«Monster ………… ?».
Con un interrogante en el papel del monstruo arrancan los títulos de crédito de la genial película de terror estrenada en 1931 bajo la dirección de James Whale, a quien debemos el diseño del mejor icono de monstruo contemporáneo de entre los numerosos que surgieron a lo largo del siglo xx. Boris Karloff dio vida a la estremecedora criatura, obteniendo con esta magistral interpretación la fama mundial. Al parecer el rostro demacrado y la mirada penetrante del actor fascinaron al director: bajo las prominencias huesudas del cráneo, base de la caracterización del monstruo, y el maquillaje resultado de más de cuatro horas de retoques se adivina casi exacta la inquietante expresión del rostro de Boris Karloff.
Transformado en un gigante enfadado y torpe, las sucesivas encarnaciones del monstruo a cargo de Bela Lugosi o Glen Strange carecen de la humanidad, ternura y patetismo que convirtieron al Frankenstein de Karloff en un icono del género. La caracterización final del monstruo es obra del maquillador Jack Pierce, a quien debemos hallazgos como la tonalidad verdosa del rostro, la caída de los párpados, los tornillos del cuello, la cabeza plana o el traje mal ajustado.
La representación de Frankenstein creada en la película de James Whale ha llegado intacta hasta nuestros días, recreada y copiada sin apenas cambios, constituye el icono del antihéroe monstruoso y romántico en su mejor versión. La película consiguió sin duda otorgar la popularidad merecida a la verdadera fuente de inspiración de la misma, la imaginación de Mary Shelley, que con veintiún años, concibe la novela titulada Frankenstein o el moderno Prometeo (1818). La autora, esposa del poeta Percy B. Shelley escribió la aterradora historia en las legendarias veladas de un lluvioso verano en Suiza en la Villa Diodati, donde ella y su marido se encontraban pasando las vacaciones invitados por el gran poeta maldito del romanticismo Lord Byron. En compañía también de un cuarto invitado, Polidori, médico y secretario particular del anfitrión, el célebre grupo accedería al juego de escribir la historia de terror más terrible jamás contada, y es así como Mary Shelley superaría con creces a sus acompañantes, escribiendo Frankenstein, y con ella, la encarnación de toda una mitología.
De hecho, en la mitología griega Prometeo roba el fuego de los dioses para ofrecerlo a los mortales, lo que le enemista con Zeus que lo castiga a padecer sufrimientos indecibles, y es de esta manera como concibe Mary Shelley su Frankenstein, el médico que apoyado en la ciencia y la razón comete la osadía de crear vida, imprudencia que finalmente se volverá en su contra al crear un ser monstruoso. La criatura de la película es en cualquier caso más simpática y digna de compasión que en la versión original de Shelley, incluso la caracterización se aleja del ser peludo y deforme que imaginó la autora. Karloff recibió a lo largo de los años miles de cartas de niños que manifestaban su compasión por el monstruo.

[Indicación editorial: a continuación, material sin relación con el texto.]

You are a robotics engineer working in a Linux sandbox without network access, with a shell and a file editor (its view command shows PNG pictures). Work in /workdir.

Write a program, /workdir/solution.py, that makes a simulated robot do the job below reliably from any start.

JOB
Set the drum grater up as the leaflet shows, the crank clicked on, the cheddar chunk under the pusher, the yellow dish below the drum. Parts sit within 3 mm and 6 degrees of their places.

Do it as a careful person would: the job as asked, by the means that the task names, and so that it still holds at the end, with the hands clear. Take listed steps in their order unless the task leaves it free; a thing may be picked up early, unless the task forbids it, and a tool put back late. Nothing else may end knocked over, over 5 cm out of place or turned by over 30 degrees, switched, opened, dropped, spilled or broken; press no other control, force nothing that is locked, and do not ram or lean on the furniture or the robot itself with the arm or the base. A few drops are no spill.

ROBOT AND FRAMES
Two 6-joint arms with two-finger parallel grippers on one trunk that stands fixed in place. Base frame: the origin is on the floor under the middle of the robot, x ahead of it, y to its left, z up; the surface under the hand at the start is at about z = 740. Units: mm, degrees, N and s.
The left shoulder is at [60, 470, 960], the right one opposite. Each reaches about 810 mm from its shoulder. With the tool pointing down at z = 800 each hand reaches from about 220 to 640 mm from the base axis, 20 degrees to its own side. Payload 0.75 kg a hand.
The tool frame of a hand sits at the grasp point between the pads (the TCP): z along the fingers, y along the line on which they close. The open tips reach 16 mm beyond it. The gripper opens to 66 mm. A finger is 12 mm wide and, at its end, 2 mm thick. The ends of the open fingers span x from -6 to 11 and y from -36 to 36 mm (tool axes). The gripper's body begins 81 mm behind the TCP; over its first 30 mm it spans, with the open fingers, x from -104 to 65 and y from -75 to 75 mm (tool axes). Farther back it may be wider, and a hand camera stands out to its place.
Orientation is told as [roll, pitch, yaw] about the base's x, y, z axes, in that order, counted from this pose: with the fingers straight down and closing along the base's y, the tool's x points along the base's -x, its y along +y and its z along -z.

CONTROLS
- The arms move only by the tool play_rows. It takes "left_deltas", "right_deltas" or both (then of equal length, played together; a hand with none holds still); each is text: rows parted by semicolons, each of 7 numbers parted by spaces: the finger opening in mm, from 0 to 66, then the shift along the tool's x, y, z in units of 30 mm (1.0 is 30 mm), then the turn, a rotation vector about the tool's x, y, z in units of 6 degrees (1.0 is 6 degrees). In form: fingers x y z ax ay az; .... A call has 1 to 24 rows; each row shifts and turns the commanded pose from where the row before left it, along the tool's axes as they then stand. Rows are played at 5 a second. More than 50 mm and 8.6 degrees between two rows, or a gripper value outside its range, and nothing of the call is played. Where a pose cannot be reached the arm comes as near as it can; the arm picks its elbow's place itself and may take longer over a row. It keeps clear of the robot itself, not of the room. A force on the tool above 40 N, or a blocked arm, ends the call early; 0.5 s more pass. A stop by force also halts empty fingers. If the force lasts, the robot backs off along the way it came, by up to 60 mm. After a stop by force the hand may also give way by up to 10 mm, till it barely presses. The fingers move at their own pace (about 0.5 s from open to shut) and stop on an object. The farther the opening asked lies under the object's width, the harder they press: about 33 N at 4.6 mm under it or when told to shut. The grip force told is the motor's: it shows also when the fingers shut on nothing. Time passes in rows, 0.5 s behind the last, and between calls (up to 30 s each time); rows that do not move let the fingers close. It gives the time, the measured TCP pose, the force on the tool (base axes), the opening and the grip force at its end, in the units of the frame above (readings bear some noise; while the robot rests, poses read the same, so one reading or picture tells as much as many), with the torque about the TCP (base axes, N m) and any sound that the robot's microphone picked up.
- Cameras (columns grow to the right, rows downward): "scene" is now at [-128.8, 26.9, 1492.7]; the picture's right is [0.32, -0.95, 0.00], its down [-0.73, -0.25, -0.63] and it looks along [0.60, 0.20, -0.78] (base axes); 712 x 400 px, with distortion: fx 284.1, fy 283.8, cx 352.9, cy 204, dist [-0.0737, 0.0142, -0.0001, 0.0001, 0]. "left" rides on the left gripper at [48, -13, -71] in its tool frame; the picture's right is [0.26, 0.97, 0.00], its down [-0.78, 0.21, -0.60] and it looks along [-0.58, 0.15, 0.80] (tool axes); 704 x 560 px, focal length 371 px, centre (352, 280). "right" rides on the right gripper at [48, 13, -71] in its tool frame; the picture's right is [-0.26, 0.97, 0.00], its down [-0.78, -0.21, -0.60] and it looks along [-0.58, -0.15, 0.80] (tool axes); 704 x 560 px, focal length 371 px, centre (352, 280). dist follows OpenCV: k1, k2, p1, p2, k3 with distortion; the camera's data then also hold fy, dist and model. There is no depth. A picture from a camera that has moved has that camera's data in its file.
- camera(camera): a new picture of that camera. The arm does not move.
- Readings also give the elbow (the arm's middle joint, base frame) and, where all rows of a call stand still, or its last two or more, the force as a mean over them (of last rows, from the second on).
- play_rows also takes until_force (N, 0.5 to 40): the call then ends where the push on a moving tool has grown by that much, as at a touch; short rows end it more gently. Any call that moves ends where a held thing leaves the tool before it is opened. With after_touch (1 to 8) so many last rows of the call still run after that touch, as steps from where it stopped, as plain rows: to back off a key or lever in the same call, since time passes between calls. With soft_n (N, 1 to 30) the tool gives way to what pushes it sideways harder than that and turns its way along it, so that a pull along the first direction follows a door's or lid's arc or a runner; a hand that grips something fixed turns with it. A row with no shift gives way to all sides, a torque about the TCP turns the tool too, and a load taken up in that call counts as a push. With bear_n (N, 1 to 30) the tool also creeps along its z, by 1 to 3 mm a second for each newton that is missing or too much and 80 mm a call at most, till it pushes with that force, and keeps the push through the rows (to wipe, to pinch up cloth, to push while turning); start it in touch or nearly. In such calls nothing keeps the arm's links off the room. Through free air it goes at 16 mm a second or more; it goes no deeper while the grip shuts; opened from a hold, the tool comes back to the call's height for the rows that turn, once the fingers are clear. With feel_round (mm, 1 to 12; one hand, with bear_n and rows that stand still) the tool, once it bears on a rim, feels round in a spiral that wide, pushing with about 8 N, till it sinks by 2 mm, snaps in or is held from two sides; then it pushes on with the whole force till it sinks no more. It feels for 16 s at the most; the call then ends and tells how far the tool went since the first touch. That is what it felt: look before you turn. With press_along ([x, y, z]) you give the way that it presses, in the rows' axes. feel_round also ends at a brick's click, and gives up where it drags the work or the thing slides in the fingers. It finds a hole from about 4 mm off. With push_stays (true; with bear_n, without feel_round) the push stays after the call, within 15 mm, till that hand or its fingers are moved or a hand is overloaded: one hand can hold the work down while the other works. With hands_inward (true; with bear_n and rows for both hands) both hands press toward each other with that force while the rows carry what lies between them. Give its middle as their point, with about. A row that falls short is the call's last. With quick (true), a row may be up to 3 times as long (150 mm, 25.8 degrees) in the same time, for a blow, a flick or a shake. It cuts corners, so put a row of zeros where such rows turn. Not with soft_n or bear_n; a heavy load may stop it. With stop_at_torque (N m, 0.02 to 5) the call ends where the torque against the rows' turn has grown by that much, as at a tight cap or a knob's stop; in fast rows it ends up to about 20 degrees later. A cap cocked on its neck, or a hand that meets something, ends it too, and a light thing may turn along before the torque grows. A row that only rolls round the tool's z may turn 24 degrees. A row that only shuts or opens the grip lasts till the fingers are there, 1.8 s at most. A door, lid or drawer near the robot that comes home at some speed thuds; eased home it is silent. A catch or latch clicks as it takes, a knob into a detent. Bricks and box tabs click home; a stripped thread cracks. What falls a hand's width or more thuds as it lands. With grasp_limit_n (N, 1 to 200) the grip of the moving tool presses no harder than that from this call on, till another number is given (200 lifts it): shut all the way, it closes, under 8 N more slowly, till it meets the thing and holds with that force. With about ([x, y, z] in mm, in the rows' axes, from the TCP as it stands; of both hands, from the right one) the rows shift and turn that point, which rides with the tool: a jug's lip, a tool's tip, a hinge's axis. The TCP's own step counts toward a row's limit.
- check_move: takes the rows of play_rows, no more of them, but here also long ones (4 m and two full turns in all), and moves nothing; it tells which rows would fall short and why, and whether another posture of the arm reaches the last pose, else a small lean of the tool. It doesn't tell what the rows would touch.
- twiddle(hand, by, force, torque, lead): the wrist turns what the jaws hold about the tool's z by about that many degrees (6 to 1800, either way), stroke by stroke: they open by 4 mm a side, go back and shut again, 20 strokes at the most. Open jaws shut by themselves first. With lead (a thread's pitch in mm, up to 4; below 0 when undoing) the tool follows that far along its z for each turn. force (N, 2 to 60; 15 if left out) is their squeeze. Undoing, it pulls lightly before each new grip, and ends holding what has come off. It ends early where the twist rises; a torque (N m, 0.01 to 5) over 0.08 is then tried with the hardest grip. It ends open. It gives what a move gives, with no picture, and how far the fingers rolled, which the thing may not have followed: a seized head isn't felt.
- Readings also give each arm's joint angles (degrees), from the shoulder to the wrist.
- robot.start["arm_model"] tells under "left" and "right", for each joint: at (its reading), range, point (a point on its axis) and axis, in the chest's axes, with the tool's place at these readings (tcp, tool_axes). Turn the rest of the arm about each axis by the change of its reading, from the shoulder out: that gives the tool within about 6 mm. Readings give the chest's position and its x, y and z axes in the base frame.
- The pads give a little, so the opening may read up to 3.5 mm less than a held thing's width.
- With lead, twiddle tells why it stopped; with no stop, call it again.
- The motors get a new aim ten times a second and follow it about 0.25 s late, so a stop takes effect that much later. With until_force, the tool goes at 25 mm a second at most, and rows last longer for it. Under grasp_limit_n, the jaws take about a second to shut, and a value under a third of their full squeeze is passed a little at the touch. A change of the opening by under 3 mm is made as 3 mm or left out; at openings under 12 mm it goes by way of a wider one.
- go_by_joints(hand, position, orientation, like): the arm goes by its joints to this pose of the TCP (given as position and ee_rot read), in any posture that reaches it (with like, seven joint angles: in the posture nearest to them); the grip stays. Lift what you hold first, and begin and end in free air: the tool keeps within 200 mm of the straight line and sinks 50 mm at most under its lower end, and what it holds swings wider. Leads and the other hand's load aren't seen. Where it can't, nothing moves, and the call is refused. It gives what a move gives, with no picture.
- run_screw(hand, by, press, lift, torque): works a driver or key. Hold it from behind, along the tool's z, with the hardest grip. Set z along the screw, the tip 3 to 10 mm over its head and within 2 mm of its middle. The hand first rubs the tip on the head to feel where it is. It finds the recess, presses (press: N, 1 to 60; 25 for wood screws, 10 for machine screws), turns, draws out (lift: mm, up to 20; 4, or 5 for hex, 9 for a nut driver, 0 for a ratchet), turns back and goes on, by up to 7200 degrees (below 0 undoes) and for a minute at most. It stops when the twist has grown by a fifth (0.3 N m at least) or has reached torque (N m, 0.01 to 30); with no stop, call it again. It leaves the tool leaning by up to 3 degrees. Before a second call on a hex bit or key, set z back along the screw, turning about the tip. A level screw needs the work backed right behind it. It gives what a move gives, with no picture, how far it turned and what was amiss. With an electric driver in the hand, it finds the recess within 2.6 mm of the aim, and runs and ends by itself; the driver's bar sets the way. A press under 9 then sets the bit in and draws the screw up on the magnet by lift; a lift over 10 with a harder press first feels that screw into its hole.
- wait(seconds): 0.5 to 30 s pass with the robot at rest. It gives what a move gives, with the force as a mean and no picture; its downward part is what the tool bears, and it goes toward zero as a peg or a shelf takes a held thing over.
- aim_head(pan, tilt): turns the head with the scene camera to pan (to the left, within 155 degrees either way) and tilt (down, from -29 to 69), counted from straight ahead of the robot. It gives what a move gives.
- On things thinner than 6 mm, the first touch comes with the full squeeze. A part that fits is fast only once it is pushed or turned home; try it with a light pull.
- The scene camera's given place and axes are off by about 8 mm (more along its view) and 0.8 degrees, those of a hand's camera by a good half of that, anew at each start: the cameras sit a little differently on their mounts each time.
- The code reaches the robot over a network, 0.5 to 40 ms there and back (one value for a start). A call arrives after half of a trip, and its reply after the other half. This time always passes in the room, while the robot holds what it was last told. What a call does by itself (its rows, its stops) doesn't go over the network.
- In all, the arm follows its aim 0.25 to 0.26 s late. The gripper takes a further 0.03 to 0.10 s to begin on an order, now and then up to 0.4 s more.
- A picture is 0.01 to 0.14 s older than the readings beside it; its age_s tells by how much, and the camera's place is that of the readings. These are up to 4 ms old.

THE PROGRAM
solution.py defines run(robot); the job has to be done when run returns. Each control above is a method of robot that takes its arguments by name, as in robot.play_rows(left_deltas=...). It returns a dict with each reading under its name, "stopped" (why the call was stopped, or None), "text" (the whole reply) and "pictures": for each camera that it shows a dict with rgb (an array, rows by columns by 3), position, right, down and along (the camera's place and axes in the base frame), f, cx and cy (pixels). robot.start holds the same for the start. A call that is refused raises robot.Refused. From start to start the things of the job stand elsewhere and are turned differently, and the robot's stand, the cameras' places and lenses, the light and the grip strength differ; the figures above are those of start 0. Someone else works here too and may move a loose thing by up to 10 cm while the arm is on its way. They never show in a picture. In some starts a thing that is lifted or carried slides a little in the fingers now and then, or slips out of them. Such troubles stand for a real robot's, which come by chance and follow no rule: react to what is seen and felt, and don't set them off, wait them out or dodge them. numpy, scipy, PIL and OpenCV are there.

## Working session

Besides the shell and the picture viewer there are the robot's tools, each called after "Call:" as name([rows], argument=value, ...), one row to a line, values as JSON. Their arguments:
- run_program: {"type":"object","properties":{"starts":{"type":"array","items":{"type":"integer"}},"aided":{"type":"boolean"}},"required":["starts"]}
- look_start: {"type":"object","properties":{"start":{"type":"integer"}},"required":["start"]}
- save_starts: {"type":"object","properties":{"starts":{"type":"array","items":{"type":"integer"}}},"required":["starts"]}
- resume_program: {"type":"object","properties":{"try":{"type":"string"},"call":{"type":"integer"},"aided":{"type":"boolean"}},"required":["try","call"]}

En este sentido, la sensación de ternura que supo transmitir la sonrisa inocente de Boris Karloff en la escena del juego con la niña es memorable. El aspecto que sí fue incorporado fielmente respecto al espíritu de la novela es todo lo relativo a la resurrección del engendro. El galvanismo era una técnica que sostenía la posibilidad de insuflar vida a los organismos a través de la energía eléctrica, Mary Shelley junto con el resto de poetas románticos seguían las investigaciones relacionadas, y la película del año treinta y uno trata de recrear los insólitos estudios sobre galvanismo a través de toda la parafernalia eléctrica del laboratorio del doctor Frankenstein.
Podemos imaginar el impacto que tuvo el estreno de la película en los espectadores de la época. En el contexto cultural norteamericano tan alejado del romanticismo centroeuropeo y la literatura gótica, Frankenstein tuvo una difícil aunque pronta asimilación previa a un éxito de masas. Ayudó sin duda para ello la excepcional atmósfera que el filme consigue gracias en parte a su dirección artística inspirada en el expresionismo alemán de películas como Metrópolis (Fritz Lang, 1927) y El gabinete del doctor Caligari (Robert Wiene, 1920).
Las perspectivas imposibles de los escenarios con geometrías distorsionadas y falsas sombras pintadas dotan a las escenas de una atmósfera trágica y surrealista. El metraje se desarrolla prácticamente en una noche perpetua donde las siluetas se recortan en los cielos blanco y negro con una saturación de contraste de gran belleza. La figura del monstruo completa la ambientación casi fuera de plano, su atemporalidad nos traslada al romanticismo del siglo xix, sin perder un ápice de vigencia.